For those reading this that know me well when I say that I left the Tower Hotel in London a little lost for words that will immediately give them an indication as to the 'impact' that the weekend had on me.
I have to be honest although I had high expectations about the event I didn't really know what to expect, I hadn't been before so it was a first for me and one of the first opportunities for me to really see first-hand what impact the research is having and meet some of the people behind the charities fantastic work. I went alone and didn't really know many people at all, I am a confident person so that didn't bother me, and I have been in contact with a lot of the staff from LLR, however I was blown away by how I felt like a part of the family within the first hour of looking around the exhibition on the Friday afternoon, and what an exhibition it was!

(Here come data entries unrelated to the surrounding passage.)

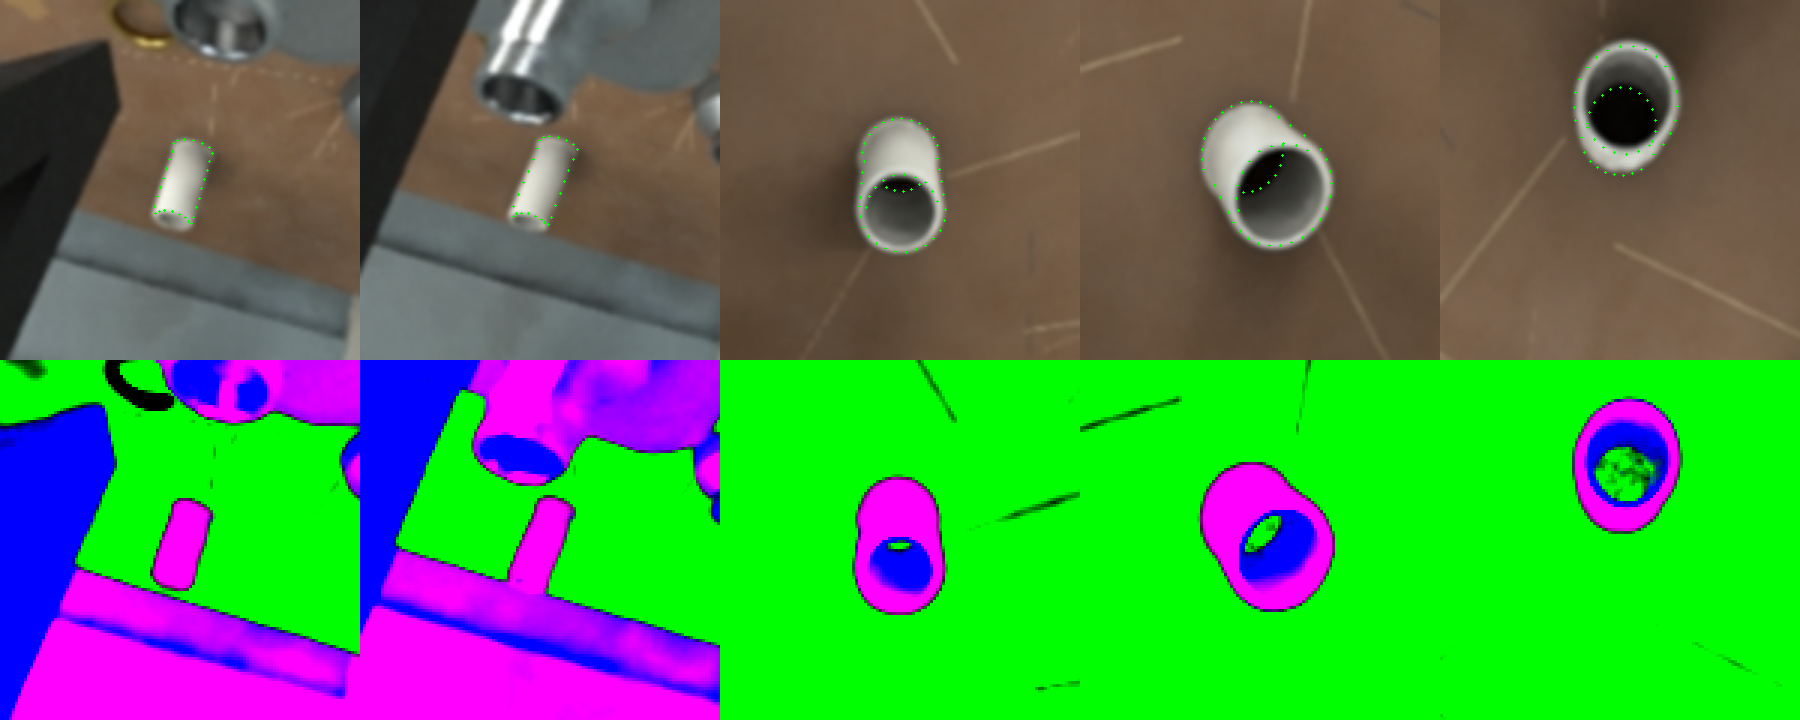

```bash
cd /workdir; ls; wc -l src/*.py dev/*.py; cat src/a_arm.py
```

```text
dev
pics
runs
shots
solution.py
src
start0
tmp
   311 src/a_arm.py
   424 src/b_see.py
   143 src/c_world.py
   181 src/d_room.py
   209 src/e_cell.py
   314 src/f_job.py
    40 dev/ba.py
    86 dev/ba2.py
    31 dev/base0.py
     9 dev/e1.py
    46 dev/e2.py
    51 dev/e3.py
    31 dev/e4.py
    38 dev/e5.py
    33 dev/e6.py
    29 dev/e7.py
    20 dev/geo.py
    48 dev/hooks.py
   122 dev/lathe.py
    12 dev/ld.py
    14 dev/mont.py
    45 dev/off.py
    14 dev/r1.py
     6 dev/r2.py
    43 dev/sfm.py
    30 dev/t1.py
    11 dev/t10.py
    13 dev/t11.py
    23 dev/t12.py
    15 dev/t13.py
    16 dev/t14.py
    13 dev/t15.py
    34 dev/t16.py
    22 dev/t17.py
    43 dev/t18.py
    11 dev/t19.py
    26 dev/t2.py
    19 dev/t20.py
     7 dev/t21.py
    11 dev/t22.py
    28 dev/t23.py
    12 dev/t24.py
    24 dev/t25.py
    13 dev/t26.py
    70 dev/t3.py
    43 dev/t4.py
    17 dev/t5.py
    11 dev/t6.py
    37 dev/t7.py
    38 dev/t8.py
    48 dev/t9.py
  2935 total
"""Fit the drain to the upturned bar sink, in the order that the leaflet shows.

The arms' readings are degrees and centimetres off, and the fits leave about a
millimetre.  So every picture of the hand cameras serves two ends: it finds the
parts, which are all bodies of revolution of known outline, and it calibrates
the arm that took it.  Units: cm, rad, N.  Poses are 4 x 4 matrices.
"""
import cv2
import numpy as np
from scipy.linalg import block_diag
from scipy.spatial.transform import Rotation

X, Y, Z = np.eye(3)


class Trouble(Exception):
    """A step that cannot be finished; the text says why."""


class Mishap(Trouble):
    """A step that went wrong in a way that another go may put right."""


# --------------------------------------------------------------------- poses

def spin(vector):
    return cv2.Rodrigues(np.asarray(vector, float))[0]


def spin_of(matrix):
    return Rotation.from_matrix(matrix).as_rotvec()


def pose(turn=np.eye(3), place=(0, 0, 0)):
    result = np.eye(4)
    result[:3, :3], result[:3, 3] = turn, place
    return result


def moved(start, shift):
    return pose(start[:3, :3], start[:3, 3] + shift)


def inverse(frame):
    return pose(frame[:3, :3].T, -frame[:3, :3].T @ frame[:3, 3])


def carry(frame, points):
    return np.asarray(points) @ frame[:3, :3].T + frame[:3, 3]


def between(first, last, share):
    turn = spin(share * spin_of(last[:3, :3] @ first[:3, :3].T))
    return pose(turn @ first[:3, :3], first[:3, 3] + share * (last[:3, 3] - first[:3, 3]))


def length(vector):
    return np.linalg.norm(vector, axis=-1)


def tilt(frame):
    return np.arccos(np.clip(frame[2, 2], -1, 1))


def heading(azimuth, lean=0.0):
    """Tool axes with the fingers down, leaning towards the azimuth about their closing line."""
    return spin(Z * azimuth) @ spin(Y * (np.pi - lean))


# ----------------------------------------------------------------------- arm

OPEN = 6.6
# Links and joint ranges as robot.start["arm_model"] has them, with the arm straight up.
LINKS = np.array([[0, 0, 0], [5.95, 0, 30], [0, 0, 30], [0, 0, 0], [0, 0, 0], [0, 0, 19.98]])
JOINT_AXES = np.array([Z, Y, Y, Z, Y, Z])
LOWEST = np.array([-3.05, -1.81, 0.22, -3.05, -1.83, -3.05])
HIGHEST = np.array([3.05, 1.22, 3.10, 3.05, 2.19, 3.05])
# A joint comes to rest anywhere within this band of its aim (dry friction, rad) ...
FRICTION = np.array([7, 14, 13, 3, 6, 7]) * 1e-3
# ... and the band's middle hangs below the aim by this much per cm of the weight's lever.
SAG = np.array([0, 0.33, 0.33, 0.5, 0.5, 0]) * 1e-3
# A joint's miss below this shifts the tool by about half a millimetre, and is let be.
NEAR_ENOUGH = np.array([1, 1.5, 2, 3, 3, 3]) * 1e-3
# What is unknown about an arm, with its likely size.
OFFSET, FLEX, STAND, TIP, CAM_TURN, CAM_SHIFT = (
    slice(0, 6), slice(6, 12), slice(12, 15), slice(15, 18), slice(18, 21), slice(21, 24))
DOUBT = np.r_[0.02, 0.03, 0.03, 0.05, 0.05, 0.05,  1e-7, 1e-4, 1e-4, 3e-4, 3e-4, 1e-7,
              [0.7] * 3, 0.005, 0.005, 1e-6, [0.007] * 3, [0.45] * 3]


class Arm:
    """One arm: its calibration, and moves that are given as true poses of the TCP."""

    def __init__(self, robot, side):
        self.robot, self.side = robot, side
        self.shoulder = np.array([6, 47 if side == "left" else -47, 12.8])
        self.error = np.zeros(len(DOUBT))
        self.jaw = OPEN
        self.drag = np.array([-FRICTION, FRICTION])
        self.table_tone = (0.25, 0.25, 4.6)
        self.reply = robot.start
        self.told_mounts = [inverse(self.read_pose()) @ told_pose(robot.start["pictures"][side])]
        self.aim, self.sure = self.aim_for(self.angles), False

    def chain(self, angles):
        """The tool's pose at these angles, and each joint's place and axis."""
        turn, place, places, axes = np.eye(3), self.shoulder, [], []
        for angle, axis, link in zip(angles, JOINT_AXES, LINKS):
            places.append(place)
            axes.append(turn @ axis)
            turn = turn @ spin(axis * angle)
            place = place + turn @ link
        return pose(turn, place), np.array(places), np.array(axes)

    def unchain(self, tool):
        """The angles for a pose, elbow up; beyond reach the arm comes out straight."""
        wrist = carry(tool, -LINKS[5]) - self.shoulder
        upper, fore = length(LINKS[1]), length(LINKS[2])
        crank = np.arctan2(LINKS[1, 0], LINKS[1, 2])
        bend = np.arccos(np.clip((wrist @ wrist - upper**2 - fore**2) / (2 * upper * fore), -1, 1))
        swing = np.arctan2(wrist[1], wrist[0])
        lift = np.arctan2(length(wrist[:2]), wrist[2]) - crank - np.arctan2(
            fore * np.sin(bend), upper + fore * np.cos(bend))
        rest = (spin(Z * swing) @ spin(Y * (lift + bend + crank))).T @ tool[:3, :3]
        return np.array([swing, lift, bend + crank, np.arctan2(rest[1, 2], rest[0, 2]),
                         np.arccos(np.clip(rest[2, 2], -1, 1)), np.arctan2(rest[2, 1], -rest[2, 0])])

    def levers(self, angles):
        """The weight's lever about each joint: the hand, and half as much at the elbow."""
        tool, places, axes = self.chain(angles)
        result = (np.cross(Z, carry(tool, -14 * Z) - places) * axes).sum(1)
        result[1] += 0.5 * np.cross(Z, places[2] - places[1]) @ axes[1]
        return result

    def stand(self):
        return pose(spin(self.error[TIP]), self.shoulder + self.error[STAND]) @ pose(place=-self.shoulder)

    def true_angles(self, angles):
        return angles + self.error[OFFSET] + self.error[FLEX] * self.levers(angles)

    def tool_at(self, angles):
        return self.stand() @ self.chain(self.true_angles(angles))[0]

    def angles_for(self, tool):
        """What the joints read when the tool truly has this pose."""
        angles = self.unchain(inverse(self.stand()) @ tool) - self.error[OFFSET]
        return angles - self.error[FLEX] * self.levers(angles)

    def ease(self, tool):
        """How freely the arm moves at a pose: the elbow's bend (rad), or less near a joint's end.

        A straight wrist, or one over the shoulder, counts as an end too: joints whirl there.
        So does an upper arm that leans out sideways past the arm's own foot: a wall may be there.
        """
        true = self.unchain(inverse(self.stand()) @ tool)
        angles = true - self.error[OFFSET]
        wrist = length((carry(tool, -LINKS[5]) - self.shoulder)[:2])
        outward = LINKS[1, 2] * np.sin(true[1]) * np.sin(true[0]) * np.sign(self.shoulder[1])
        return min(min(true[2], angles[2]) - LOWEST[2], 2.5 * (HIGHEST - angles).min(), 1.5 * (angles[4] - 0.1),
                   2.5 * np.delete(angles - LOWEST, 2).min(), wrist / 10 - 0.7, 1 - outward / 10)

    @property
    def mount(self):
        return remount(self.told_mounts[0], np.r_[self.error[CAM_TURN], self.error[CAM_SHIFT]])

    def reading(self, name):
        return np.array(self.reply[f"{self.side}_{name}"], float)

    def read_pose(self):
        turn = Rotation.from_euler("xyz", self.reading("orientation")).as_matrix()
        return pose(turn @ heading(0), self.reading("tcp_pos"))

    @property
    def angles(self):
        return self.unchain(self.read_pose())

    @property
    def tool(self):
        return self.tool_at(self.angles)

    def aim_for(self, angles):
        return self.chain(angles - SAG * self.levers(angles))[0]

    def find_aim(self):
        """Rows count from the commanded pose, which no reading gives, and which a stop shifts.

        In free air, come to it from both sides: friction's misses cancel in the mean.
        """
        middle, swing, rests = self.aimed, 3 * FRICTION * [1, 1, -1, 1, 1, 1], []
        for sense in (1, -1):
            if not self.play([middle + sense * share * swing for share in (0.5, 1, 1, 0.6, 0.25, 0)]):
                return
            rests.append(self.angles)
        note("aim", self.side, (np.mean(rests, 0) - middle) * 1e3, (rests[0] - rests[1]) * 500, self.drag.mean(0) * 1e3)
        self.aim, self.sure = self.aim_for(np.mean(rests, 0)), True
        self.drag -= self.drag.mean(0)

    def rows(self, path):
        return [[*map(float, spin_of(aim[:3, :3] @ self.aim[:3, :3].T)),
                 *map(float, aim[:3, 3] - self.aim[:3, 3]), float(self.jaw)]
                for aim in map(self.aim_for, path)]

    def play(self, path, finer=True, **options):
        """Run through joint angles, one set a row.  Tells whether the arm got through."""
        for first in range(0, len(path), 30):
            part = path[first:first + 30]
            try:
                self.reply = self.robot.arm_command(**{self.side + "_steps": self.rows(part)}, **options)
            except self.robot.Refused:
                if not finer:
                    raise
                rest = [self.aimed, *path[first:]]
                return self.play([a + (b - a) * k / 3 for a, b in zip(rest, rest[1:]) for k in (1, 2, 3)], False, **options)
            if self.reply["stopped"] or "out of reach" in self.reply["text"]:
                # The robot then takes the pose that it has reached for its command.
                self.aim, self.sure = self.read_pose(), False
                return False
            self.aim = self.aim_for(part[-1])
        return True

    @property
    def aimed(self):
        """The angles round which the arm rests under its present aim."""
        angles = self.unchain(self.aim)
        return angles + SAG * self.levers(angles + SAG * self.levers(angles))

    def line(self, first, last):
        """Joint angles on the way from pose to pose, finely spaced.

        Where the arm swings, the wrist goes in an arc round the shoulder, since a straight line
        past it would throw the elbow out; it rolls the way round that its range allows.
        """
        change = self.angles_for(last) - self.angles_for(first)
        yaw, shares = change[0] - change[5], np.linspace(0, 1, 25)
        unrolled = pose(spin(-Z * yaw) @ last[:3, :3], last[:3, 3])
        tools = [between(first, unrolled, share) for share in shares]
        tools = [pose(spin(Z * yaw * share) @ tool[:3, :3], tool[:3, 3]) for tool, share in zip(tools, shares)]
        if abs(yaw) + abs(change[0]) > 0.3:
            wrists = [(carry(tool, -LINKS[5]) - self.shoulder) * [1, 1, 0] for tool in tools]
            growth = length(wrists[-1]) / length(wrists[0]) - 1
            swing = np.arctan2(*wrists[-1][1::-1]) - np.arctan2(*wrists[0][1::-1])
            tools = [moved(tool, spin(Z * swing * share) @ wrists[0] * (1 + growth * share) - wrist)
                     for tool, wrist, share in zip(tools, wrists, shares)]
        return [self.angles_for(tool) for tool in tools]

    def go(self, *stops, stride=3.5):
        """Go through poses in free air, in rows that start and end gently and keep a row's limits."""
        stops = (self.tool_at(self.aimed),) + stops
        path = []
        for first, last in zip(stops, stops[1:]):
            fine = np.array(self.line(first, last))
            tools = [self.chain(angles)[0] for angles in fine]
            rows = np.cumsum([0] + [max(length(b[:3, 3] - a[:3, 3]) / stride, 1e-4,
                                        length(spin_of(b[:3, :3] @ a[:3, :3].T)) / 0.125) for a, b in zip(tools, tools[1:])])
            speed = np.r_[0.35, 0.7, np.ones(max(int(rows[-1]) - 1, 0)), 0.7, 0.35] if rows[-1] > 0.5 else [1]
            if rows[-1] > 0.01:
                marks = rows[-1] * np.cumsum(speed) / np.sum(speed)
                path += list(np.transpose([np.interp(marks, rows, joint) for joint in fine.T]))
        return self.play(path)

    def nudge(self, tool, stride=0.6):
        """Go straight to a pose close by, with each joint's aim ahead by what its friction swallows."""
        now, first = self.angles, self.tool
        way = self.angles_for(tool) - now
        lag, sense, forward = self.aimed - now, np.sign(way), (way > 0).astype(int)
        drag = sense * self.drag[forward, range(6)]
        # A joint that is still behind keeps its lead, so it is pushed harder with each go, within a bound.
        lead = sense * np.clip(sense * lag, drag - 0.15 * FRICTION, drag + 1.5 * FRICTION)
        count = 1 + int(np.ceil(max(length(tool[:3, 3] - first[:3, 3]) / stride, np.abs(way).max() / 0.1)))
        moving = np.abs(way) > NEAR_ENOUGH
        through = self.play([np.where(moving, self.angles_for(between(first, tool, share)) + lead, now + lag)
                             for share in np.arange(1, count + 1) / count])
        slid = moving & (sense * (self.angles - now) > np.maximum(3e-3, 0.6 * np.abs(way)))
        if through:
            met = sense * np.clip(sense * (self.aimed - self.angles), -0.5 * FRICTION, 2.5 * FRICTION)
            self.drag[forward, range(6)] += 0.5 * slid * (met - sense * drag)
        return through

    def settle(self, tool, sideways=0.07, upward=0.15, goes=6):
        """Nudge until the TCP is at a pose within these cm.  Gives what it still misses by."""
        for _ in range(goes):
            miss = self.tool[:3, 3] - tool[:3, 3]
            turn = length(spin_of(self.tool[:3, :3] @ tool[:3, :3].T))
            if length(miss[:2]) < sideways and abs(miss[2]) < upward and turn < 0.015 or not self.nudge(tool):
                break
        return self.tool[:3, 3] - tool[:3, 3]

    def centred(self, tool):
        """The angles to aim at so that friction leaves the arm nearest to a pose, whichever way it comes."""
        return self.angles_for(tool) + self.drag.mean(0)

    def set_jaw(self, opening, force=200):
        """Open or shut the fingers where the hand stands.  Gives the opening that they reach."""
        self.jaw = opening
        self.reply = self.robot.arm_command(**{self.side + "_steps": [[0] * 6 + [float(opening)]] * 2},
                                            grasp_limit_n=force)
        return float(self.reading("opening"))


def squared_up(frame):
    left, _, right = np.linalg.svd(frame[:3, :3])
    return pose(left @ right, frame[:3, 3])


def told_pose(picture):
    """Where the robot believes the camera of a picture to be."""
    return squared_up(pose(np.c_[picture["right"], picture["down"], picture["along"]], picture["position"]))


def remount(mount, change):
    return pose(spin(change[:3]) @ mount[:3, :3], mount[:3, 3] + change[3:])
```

Massive congratulations to the team behind the exhibition. The room was made up of a series of boards which created a timeline of LLR's history. How the charity has progressed, and what impact the research has had over the decades. There was even an old computer showing the progression of the website - I thought that was ace!! What was really exciting is that our branch appeared on the fundraising stories for the 2000's decade - I was incredibly proud and humble to see that!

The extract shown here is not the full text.